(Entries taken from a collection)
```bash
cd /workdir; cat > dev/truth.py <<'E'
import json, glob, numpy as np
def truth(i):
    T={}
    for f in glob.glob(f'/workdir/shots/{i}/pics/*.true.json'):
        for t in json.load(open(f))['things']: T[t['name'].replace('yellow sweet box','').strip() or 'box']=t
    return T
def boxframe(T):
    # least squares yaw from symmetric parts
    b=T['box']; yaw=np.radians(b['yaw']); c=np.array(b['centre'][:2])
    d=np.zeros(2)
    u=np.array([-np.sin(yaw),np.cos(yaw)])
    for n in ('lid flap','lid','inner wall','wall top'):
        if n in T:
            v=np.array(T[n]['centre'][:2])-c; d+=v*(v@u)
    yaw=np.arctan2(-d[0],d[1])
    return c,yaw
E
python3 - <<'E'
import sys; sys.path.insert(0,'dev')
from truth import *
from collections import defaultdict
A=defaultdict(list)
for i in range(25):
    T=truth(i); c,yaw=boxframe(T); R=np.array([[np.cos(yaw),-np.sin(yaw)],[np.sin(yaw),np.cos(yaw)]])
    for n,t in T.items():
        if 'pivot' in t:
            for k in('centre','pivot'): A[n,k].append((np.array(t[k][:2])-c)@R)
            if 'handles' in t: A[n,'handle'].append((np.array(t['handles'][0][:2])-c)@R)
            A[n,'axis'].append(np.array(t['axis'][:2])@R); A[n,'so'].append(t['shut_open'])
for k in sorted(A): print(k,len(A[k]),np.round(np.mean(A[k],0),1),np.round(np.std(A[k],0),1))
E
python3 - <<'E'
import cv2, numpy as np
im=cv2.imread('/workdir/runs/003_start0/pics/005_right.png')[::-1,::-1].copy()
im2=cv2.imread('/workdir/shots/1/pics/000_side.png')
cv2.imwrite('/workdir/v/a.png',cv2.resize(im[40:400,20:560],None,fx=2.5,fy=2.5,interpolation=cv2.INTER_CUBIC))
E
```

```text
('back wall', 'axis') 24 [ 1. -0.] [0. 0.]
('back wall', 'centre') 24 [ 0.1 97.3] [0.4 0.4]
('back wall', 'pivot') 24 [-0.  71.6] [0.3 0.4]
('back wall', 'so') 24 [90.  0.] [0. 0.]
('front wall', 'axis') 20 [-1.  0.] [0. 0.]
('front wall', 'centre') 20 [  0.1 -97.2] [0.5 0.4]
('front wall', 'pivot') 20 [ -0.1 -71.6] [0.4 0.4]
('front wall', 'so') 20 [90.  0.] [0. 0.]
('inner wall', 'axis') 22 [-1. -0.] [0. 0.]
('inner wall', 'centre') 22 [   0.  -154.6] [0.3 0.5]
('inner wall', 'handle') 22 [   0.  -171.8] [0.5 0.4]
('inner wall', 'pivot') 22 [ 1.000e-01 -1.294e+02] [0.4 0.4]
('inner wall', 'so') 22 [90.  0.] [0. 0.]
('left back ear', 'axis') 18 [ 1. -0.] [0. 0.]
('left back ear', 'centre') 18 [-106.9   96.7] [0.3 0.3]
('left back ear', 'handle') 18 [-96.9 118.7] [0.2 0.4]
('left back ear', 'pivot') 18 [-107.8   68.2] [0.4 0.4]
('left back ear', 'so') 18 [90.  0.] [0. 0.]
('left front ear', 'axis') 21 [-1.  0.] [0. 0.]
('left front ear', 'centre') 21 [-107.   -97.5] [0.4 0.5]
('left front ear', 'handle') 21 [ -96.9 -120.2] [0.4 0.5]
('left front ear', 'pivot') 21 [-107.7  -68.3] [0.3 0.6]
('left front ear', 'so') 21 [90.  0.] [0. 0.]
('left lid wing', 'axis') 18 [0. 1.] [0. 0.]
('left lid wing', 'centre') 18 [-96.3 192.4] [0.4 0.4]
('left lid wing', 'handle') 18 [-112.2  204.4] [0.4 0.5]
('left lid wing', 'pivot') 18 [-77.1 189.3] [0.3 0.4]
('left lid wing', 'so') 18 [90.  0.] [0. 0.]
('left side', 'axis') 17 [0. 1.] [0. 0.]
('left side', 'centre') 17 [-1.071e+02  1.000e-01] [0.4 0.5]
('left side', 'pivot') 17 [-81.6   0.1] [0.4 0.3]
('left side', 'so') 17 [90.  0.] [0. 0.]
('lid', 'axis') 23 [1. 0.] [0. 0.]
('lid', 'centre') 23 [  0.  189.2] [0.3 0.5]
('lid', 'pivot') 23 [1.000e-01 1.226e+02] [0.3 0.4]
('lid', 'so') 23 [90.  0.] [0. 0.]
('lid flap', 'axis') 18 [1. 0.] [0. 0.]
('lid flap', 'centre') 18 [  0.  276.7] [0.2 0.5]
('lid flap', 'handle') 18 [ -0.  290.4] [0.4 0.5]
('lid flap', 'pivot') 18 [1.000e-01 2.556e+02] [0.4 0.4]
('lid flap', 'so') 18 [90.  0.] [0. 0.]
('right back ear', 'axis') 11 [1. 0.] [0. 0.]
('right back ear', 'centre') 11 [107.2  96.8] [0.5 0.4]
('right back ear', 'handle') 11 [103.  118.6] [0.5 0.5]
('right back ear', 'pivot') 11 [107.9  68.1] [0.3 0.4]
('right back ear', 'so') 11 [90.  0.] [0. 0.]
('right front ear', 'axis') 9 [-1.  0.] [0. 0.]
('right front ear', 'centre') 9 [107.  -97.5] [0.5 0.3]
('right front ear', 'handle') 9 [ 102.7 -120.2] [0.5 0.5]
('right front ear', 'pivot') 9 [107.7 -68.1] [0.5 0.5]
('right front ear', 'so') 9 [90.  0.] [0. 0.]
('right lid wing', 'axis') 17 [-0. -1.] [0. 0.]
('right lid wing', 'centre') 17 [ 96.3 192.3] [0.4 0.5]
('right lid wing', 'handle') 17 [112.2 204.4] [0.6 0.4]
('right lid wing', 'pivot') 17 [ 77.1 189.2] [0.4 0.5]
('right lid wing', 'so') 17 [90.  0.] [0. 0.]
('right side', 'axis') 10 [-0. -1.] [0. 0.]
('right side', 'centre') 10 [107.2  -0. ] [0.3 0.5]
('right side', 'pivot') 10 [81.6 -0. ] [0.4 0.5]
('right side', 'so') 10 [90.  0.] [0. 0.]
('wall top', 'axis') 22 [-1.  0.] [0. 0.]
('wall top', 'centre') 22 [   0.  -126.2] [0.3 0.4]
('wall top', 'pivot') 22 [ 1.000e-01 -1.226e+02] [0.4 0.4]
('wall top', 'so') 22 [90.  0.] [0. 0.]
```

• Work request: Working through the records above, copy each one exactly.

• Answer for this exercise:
```bash
cd /workdir; cat > dev/truth.py <<'E'
import json, glob, numpy as np
def truth(i):
    T={}
    for f in glob.glob(f'/workdir/shots/{i}/pics/*.true.json'):
        for t in json.load(open(f))['things']: T[t['name'].replace('yellow sweet box','').strip() or 'box']=t
    return T
def boxframe(T):
    # least squares yaw from symmetric parts
    b=T['box']; yaw=np.radians(b['yaw']); c=np.array(b['centre'][:2])
    d=np.zeros(2)
    u=np.array([-np.sin(yaw),np.cos(yaw)])
    for n in ('lid flap','lid','inner wall','wall top'):
        if n in T:
            v=np.array(T[n]['centre'][:2])-c; d+=v*(v@u)
    yaw=np.arctan2(-d[0],d[1])
    return c,yaw
E
python3 - <<'E'
import sys; sys.path.insert(0,'dev')
from truth import *
from collections import defaultdict
A=defaultdict(list)
for i in range(25):
    T=truth(i); c,yaw=boxframe(T); R=np.array([[np.cos(yaw),-np.sin(yaw)],[np.sin(yaw),np.cos(yaw)]])
    for n,t in T.items():
        if 'pivot' in t:
            for k in('centre','pivot'): A[n,k].append((np.array(t[k][:2])-c)@R)
            if 'handles' in t: A[n,'handle'].append((np.array(t['handles'][0][:2])-c)@R)
            A[n,'axis'].append(np.array(t['axis'][:2])@R); A[n,'so'].append(t['shut_open'])
for k in sorted(A): print(k,len(A[k]),np.round(np.mean(A[k],0),1),np.round(np.std(A[k],0),1))
E
python3 - <<'E'
import cv2, numpy as np
im=cv2.imread('/workdir/runs/003_start0/pics/005_right.png')[::-1,::-1].copy()
im2=cv2.imread('/workdir/shots/1/pics/000_side.png')
cv2.imwrite('/workdir/v/a.png',cv2.resize(im[40:400,20:560],None,fx=2.5,fy=2.5,interpolation=cv2.INTER_CUBIC))
E
```

```text
('back wall', 'axis') 24 [ 1. -0.] [0. 0.]
('back wall', 'centre') 24 [ 0.1 97.3] [0.4 0.4]
('back wall', 'pivot') 24 [-0.  71.6] [0.3 0.4]
('back wall', 'so') 24 [90.  0.] [0. 0.]
('front wall', 'axis') 20 [-1.  0.] [0. 0.]
('front wall', 'centre') 20 [  0.1 -97.2] [0.5 0.4]
('front wall', 'pivot') 20 [ -0.1 -71.6] [0.4 0.4]
('front wall', 'so') 20 [90.  0.] [0. 0.]
('inner wall', 'axis') 22 [-1. -0.] [0. 0.]
('inner wall', 'centre') 22 [   0.  -154.6] [0.3 0.5]
('inner wall', 'handle') 22 [   0.  -171.8] [0.5 0.4]
('inner wall', 'pivot') 22 [ 1.000e-01 -1.294e+02] [0.4 0.4]
('inner wall', 'so') 22 [90.  0.] [0. 0.]
('left back ear', 'axis') 18 [ 1. -0.] [0. 0.]
('left back ear', 'centre') 18 [-106.9   96.7] [0.3 0.3]
('left back ear', 'handle') 18 [-96.9 118.7] [0.2 0.4]
('left back ear', 'pivot') 18 [-107.8   68.2] [0.4 0.4]
('left back ear', 'so') 18 [90.  0.] [0. 0.]
('left front ear', 'axis') 21 [-1.  0.] [0. 0.]
('left front ear', 'centre') 21 [-107.   -97.5] [0.4 0.5]
('left front ear', 'handle') 21 [ -96.9 -120.2] [0.4 0.5]
('left front ear', 'pivot') 21 [-107.7  -68.3] [0.3 0.6]
('left front ear', 'so') 21 [90.  0.] [0. 0.]
('left lid wing', 'axis') 18 [0. 1.] [0. 0.]
('left lid wing', 'centre') 18 [-96.3 192.4] [0.4 0.4]
('left lid wing', 'handle') 18 [-112.2  204.4] [0.4 0.5]
('left lid wing', 'pivot') 18 [-77.1 189.3] [0.3 0.4]
('left lid wing', 'so') 18 [90.  0.] [0. 0.]
('left side', 'axis') 17 [0. 1.] [0. 0.]
('left side', 'centre') 17 [-1.071e+02  1.000e-01] [0.4 0.5]
('left side', 'pivot') 17 [-81.6   0.1] [0.4 0.3]
('left side', 'so') 17 [90.  0.] [0. 0.]
('lid', 'axis') 23 [1. 0.] [0. 0.]
('lid', 'centre') 23 [  0.  189.2] [0.3 0.5]
('lid', 'pivot') 23 [1.000e-01 1.226e+02] [0.3 0.4]
('lid', 'so') 23 [90.  0.] [0. 0.]
('lid flap', 'axis') 18 [1. 0.] [0. 0.]
('lid flap', 'centre') 18 [  0.  276.7] [0.2 0.5]
('lid flap', 'handle') 18 [ -0.  290.4] [0.4 0.5]
('lid flap', 'pivot') 18 [1.000e-01 2.556e+02] [0.4 0.4]
('lid flap', 'so') 18 [90.  0.] [0. 0.]
('right back ear', 'axis') 11 [1. 0.] [0. 0.]
('right back ear', 'centre') 11 [107.2  96.8] [0.5 0.4]
('right back ear', 'handle') 11 [103.  118.6] [0.5 0.5]
('right back ear', 'pivot') 11 [107.9  68.1] [0.3 0.4]
('right back ear', 'so') 11 [90.  0.] [0. 0.]
('right front ear', 'axis') 9 [-1.  0.] [0. 0.]
('right front ear', 'centre') 9 [107.  -97.5] [0.5 0.3]
('right front ear', 'handle') 9 [ 102.7 -120.2] [0.5 0.5]
('right front ear', 'pivot') 9 [107.7 -68.1] [0.5 0.5]
('right front ear', 'so') 9 [90.  0.] [0. 0.]
('right lid wing', 'axis') 17 [-0. -1.] [0. 0.]
('right lid wing', 'centre') 17 [ 96.3 192.3] [0.4 0.5]
('right lid wing', 'handle') 17 [112.2 204.4] [0.6 0.4]
('right lid wing', 'pivot') 17 [ 77.1 189.2] [0.4 0.5]
('right lid wing', 'so') 17 [90.  0.] [0. 0.]
('right side', 'axis') 10 [-0. -1.] [0. 0.]
('right side', 'centre') 10 [107.2  -0. ] [0.3 0.5]
('right side', 'pivot') 10 [81.6 -0. ] [0.4 0.5]
('right side', 'so') 10 [90.  0.] [0. 0.]
('wall top', 'axis') 22 [-1.  0.] [0. 0.]
('wall top', 'centre') 22 [   0.  -126.2] [0.3 0.4]
('wall top', 'pivot') 22 [ 1.000e-01 -1.226e+02] [0.4 0.4]
('wall top', 'so') 22 [90.  0.] [0. 0.]
```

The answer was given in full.